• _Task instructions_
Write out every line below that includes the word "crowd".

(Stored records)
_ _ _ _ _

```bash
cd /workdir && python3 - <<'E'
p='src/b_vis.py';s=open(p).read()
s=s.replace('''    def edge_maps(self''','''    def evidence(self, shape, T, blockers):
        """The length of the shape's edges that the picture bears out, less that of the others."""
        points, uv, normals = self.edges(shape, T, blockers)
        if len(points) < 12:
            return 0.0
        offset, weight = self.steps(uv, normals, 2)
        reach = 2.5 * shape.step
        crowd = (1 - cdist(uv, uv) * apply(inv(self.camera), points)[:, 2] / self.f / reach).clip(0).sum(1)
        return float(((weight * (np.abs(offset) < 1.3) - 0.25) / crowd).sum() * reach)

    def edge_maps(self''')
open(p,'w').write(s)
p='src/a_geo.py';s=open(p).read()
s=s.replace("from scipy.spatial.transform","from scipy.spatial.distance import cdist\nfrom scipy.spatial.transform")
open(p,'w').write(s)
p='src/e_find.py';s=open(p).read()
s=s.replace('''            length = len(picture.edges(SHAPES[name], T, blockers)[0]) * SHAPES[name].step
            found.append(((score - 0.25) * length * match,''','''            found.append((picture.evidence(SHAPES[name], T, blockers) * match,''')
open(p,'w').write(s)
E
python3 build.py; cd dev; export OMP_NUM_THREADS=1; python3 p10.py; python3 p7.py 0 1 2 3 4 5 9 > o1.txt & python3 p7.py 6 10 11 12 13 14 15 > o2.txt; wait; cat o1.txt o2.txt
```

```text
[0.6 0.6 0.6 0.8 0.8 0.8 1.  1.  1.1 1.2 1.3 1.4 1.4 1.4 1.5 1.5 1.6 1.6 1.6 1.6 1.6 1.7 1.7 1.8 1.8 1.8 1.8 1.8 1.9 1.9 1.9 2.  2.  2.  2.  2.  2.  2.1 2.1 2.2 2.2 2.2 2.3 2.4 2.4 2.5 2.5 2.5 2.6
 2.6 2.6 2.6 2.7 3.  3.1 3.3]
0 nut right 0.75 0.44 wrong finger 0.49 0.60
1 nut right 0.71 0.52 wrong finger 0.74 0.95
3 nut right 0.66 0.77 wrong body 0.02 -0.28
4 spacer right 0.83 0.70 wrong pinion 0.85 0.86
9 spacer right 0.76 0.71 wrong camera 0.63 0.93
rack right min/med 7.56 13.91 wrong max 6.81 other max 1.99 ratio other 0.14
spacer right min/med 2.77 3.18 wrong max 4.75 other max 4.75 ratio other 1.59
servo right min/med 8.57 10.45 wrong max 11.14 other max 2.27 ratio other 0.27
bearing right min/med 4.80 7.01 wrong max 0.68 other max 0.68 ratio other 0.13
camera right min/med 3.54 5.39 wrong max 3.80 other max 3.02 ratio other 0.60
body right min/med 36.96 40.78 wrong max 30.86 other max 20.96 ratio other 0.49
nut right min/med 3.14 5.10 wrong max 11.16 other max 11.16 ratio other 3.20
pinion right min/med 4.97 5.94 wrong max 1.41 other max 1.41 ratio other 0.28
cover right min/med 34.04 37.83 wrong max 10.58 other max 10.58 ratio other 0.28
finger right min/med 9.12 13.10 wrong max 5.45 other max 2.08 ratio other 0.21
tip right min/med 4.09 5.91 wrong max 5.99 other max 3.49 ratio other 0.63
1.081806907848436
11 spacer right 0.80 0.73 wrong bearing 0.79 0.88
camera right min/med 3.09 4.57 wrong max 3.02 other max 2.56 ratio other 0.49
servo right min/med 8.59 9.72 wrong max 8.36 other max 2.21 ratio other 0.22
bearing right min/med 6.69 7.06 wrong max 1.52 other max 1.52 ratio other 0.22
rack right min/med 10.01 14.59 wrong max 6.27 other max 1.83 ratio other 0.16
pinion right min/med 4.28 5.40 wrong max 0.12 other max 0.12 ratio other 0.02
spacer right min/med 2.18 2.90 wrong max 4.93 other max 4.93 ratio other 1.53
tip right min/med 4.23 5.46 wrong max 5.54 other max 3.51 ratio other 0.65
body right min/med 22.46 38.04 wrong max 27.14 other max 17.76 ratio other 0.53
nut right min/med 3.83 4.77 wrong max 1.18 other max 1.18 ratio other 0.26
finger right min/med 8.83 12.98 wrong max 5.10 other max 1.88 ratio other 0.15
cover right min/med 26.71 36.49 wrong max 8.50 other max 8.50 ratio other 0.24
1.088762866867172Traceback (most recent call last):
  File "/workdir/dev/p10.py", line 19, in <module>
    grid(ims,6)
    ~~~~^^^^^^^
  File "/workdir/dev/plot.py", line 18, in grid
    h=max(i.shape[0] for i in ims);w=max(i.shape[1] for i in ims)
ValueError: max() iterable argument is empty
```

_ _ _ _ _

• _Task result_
        crowd = (1 - cdist(uv, uv) * apply(inv(self.camera), points)[:, 2] / self.f / reach).clip(0).sum(1)
        return float(((weight * (np.abs(offset) < 1.3) - 0.25) / crowd).sum() * reach)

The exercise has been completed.